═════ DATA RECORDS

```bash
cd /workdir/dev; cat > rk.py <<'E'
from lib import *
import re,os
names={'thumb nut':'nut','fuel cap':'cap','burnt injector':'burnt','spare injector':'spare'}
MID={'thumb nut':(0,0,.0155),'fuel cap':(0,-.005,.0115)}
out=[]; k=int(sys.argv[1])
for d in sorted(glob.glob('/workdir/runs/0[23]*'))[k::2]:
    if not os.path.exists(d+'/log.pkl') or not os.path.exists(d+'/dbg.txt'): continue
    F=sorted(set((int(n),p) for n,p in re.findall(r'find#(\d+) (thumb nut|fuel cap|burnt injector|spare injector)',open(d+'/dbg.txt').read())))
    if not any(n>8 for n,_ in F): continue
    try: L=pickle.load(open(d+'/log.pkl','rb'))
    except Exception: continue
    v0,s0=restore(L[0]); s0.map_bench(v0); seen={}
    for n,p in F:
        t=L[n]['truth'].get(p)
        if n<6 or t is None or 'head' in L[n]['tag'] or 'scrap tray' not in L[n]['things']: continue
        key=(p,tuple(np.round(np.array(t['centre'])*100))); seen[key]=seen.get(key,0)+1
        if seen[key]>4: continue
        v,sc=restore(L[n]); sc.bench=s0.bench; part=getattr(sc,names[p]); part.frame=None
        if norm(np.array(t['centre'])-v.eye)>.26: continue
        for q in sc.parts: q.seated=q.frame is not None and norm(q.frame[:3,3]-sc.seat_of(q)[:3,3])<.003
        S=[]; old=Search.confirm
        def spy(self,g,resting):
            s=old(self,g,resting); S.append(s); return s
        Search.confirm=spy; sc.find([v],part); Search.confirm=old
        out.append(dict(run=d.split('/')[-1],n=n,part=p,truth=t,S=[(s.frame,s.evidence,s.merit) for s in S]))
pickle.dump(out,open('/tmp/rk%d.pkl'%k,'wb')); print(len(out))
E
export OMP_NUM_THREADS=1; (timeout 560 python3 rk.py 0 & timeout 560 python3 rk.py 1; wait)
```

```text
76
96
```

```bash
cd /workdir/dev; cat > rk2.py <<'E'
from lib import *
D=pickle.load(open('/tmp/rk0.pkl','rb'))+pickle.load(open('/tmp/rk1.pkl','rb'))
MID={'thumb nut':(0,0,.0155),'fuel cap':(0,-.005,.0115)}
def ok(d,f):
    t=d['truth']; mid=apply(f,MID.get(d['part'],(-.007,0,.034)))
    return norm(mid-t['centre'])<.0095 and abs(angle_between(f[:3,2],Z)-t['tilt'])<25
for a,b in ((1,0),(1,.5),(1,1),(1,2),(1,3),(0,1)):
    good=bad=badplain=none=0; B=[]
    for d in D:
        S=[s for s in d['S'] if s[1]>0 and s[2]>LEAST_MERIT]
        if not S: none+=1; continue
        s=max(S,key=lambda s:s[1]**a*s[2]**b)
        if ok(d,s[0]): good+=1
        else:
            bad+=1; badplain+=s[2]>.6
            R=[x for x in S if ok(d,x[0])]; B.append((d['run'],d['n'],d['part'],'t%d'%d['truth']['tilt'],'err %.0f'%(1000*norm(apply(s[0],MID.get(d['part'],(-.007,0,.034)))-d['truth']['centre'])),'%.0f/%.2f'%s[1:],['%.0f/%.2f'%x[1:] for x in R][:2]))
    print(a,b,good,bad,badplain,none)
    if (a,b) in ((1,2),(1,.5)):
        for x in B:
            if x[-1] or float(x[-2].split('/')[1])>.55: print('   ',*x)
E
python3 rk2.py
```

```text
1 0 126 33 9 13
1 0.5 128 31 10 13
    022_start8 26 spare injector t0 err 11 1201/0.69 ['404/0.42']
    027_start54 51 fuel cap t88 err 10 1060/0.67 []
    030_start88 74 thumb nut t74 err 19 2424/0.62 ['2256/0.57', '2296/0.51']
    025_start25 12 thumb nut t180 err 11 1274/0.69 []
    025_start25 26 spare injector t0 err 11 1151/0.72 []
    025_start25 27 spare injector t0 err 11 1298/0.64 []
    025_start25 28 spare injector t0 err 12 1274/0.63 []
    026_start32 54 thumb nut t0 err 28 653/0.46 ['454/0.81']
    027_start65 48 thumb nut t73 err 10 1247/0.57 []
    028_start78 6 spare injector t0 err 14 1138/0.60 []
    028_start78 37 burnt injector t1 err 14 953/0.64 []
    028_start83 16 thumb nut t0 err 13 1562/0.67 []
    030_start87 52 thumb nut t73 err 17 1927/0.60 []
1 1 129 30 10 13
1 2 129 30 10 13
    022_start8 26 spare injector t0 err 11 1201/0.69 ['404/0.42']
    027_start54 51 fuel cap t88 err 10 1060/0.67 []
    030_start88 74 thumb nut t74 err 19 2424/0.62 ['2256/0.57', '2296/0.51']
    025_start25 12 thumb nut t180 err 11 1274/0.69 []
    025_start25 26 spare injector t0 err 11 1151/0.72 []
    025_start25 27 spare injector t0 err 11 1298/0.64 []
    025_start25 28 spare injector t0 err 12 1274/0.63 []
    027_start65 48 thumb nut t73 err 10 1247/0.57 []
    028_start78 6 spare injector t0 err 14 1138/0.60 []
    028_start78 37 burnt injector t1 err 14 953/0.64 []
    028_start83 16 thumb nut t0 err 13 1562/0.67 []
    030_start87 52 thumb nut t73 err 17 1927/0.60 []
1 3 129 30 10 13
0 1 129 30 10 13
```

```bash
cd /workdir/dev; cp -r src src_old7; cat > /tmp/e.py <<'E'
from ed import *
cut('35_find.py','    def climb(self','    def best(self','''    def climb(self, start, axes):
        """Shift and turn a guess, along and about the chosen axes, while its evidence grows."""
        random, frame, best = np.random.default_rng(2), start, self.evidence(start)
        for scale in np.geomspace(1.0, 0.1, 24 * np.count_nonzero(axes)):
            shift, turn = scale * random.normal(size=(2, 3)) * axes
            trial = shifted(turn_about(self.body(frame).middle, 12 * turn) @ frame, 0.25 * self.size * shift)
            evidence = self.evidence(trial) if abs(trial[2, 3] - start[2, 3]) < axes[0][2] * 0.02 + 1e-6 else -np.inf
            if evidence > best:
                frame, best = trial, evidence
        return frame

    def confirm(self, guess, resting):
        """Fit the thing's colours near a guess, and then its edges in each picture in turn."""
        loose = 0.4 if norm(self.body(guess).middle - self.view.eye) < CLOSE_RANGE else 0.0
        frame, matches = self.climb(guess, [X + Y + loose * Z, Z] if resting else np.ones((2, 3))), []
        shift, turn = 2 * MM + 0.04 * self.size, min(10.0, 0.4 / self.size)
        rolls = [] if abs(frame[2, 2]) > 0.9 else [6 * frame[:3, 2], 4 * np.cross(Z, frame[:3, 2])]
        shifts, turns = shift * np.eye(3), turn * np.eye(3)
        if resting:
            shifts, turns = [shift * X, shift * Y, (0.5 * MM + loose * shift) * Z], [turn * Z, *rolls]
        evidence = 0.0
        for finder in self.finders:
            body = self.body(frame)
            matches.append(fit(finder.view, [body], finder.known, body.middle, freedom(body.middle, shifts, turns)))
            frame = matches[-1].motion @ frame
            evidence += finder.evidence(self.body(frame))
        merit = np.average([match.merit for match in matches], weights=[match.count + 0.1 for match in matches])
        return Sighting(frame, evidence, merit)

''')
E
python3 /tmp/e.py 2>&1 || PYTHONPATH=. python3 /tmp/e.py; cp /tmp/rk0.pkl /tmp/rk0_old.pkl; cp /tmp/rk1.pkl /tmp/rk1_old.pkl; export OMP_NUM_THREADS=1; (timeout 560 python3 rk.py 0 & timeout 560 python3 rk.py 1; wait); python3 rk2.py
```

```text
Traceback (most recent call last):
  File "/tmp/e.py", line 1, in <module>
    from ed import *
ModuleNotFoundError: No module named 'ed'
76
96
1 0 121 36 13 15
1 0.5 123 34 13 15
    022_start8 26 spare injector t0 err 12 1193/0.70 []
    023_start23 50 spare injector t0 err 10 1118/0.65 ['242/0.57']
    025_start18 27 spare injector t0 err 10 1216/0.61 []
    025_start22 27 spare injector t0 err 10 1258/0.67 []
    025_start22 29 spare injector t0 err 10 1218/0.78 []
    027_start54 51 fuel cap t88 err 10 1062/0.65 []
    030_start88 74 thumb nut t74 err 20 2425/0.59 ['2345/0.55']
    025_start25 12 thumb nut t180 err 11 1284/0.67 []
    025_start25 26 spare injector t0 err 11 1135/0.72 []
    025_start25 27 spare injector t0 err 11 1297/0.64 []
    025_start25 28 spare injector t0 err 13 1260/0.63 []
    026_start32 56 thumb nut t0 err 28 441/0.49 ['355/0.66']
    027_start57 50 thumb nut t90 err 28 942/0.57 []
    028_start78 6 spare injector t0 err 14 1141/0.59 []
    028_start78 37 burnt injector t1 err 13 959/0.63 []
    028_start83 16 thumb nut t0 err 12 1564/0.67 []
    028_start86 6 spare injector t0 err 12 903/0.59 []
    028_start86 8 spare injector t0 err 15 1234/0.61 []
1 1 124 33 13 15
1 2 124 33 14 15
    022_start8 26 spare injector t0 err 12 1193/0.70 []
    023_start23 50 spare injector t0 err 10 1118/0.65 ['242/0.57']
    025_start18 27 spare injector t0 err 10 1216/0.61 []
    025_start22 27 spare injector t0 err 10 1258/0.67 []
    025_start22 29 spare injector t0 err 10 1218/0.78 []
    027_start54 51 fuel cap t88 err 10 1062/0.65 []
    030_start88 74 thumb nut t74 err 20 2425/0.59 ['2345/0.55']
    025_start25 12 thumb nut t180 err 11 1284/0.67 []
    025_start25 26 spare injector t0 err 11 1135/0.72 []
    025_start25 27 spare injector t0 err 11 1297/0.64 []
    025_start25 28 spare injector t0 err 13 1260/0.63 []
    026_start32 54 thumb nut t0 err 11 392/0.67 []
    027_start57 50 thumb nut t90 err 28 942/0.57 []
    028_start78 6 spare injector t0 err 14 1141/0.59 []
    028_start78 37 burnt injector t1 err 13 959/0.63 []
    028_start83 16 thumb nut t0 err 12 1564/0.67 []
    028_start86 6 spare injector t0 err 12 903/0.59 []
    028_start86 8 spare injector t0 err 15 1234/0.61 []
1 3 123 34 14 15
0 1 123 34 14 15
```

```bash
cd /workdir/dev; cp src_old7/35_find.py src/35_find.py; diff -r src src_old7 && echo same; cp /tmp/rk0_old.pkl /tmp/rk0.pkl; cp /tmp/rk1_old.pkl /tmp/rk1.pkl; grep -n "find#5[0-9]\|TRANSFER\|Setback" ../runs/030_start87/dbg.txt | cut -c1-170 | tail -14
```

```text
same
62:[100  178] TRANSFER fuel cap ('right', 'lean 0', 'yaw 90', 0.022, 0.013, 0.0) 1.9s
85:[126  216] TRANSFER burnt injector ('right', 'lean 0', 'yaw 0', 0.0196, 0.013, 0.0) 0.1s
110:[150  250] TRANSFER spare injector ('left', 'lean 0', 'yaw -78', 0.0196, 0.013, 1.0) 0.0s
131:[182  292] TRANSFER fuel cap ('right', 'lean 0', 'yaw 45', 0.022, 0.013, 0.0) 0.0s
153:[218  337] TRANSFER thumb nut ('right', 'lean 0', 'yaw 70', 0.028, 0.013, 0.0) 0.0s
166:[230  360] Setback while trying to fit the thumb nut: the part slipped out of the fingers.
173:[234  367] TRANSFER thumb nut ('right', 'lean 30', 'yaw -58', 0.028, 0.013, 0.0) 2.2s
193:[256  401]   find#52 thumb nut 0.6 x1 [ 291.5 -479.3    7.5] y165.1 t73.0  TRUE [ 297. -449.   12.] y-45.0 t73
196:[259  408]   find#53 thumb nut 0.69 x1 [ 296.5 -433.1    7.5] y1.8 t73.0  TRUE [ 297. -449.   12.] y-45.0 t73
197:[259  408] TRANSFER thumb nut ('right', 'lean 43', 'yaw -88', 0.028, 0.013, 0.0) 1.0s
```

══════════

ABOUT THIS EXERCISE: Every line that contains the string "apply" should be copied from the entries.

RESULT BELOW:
    t=d['truth']; mid=apply(f,MID.get(d['part'],(-.007,0,.034)))
            R=[x for x in S if ok(d,x[0])]; B.append((d['run'],d['n'],d['part'],'t%d'%d['truth']['tilt'],'err %.0f'%(1000*norm(apply(s[0],MID.get(d['part'],(-.007,0,.034)))-d['truth']['centre'])),'%.0f/%.2f'%s[1:],['%.0f/%.2f'%x[1:] for x in R][:2]))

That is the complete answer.